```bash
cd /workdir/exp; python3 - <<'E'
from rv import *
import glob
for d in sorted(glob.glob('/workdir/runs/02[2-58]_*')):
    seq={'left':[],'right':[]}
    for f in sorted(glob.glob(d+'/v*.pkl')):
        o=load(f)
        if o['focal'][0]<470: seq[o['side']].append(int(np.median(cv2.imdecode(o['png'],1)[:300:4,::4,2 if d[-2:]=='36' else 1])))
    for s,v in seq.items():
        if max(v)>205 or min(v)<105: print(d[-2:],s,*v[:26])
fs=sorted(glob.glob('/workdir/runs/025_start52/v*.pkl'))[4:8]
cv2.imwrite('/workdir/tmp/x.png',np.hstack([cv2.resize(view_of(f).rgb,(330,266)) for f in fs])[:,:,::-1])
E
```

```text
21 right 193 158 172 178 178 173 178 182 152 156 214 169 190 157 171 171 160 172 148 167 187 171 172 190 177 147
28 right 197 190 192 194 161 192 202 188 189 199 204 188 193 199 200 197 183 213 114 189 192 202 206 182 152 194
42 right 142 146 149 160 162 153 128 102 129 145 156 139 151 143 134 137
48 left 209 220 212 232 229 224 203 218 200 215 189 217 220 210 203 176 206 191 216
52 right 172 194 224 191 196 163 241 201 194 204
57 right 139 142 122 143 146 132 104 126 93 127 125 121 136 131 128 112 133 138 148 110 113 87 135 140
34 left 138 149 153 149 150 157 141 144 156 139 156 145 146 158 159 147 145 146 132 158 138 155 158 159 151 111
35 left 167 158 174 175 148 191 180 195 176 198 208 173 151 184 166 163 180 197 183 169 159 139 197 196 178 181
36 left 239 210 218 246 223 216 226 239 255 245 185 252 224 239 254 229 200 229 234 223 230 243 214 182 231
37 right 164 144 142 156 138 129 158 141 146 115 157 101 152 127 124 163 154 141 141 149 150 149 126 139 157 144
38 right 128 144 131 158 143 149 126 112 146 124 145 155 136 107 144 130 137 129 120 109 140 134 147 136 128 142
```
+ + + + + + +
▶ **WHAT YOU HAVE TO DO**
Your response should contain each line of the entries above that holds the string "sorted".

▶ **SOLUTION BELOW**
for d in sorted(glob.glob('/workdir/runs/02[2-58]_*')):
    for f in sorted(glob.glob(d+'/v*.pkl')):
fs=sorted(glob.glob('/workdir/runs/025_start52/v*.pkl'))[4:8]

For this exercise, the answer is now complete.